Sharing needles with other people has risks. When you use someone else’s needle to inject drugs, steroids, or other substances, you come in contact with their blood. Human immunodeficiency virus (HIV), the virus that causes AIDS, passes from one person to another through blood and other bodily fluids.
Needle sharing is the second biggest risk for HIV, after anal sex. About 1 in 10 new HIV infections happen in people who inject drugs.
How Needle Sharing Exposes You to HIV
When a person uses a needle to inject drugs, some of their blood goes into the needle and syringe. HIV spreads through blood. If you use the same needle as someone who has the virus, the HIV-infected blood goes into your body.
You can get HIV whether you inject drugs into a vein, under your skin, or into a muscle.
Sharing needles isn’t the only way to get HIV. Your risk also increases if you:
- Prepare drugs with a syringe that contains someone else’s infected blood
- Share the water someone else used to clean out their needle and syringe
- Reuse spoons, filters, or containers used to dissolve and heat drugs
- Use the same filter another person used
Injected drugs also make you more likely to take risks such as having unprotected sex. That’s another way you can get HIV.
Sharing needles can also put you in contact with other infections that you can get through blood. These include the liver diseases hepatitis B and hepatitis C .. Tuberculosis. is a respiratory disease but intravenous drug use increases your risk of contracting it.
Ways to Lower Your Risk
One way to protect yourself from HIV is to stop injecting drugs. You can get help for substance use disorder from a doctor, counselor, or community treatment program.

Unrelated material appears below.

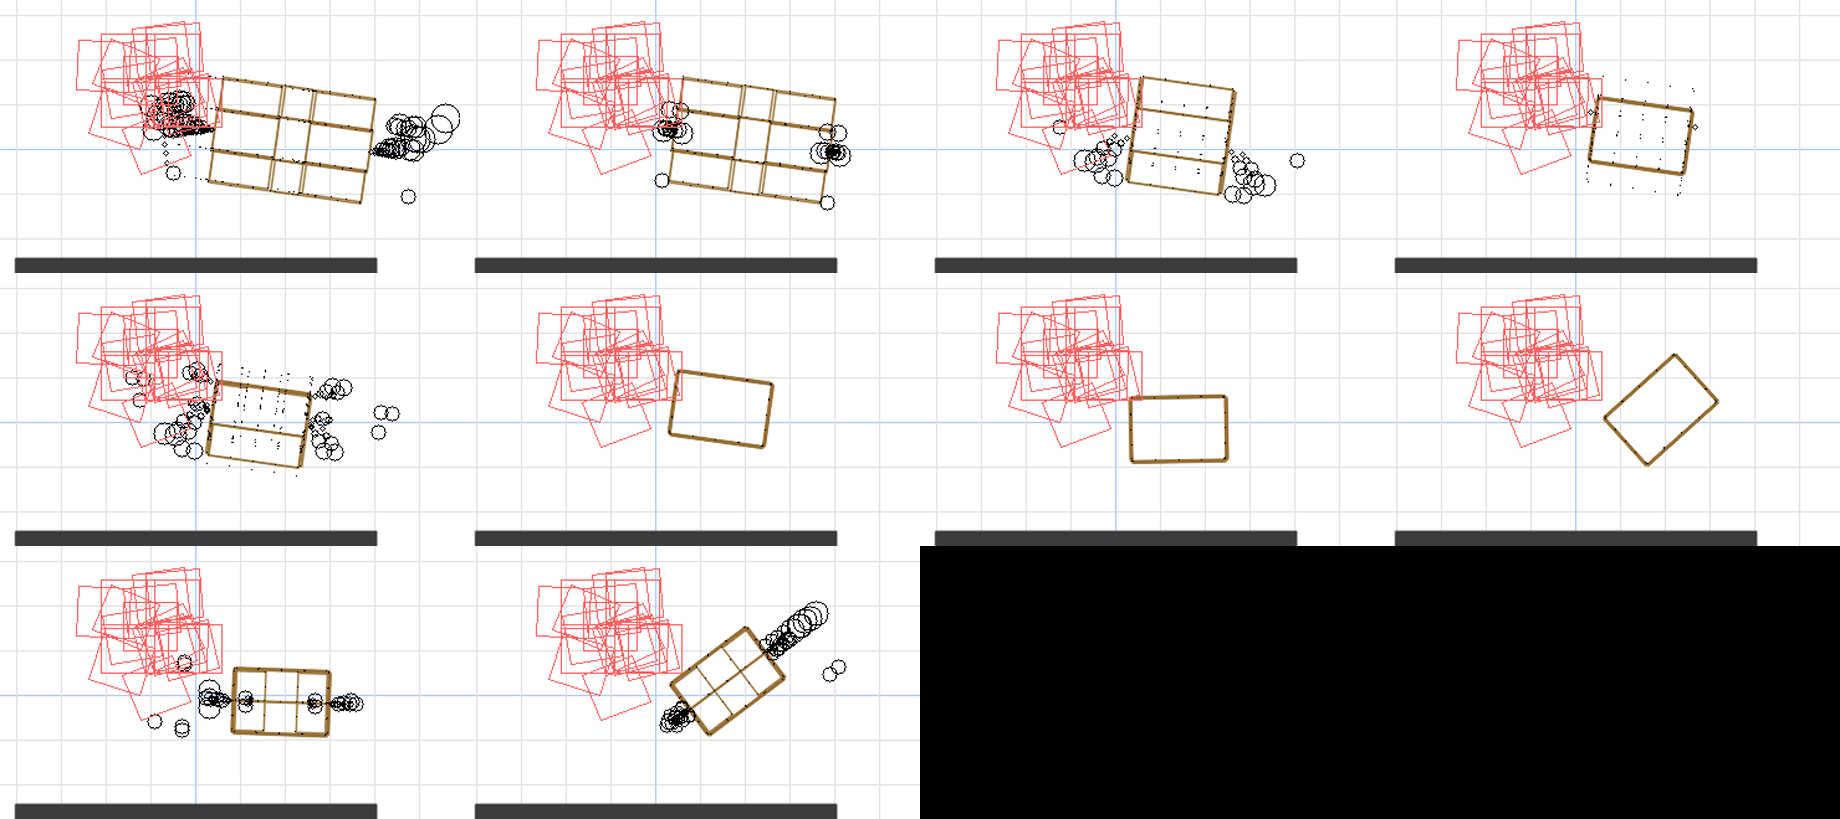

If you can’t stop injecting drugs, don’t share needles. Use a new, clean needle and syringe every time you inject. You can buy new needles at many drugstores without a prescription.

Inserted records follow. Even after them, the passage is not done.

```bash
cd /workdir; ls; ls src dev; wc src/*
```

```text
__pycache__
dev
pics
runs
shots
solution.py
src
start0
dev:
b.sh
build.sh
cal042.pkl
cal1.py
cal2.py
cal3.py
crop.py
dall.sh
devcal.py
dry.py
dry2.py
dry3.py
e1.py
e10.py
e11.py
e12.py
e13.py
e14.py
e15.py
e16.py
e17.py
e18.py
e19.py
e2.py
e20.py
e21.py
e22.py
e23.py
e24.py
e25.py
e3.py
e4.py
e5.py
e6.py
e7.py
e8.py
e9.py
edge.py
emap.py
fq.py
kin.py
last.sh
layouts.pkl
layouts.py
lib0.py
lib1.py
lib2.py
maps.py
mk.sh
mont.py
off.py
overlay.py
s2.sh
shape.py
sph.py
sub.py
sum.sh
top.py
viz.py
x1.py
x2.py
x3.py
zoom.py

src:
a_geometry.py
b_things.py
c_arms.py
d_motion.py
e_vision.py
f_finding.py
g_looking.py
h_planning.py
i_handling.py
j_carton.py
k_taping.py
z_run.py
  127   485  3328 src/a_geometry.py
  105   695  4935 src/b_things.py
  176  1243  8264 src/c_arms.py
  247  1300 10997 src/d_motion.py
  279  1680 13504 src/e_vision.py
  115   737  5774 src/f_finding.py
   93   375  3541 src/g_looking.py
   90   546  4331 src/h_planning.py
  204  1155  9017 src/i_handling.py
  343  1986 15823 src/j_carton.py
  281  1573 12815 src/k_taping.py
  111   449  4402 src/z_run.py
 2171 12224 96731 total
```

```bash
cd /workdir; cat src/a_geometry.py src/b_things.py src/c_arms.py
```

Some communities have syringe programs where you can pick up new needles and syringes and get rid of used ones. Another name for these services is needle exchange programs. Some of these programs also offer other services, such as health screenings and medical care.
If you don’t have access to a new syringe, reduce your risk of HIV by cleaning your syringes before you use them. Follow this three-step process:
- Fill a syringe with clean water, tap or shake it for 30 seconds, and then empty out the water. Repeat this process until the syringe is clear and you can’t see any blood.
- Fill the syringe with bleach, tap or shake it for 30 seconds, and then empty out the bleach.
- Fill the syringe with clean water, tap or shake it for 30 seconds, and then empty out the water.
Another way to protect yourself is with pre-exposure prophylaxis (PrEP). PrEP is a pill you take once a day to prevent getting HIV from needles or sex. Ask your doctor if PrEP is right for you.
It’s important to know that using drugs can lead to other risky behaviors, such as unprotected sex. You can lower your risk of HIV by using a condom every time you have sex.
What to Do if You Think You’ve Been Exposed
Go to a hospital or health clinic as soon as you can. The health care provider will give you an HIV test and decide whether you should take an emergency medicine called PEP, or post-exposure prophylaxis.
In people who are HIV-negative, PEP prevents the virus from causing infection and spreading. But you must start PEP within 72 hours (3 days) of when you’re exposed to the virus for it to work. And you’ll need to keep taking the medicine for 28 days.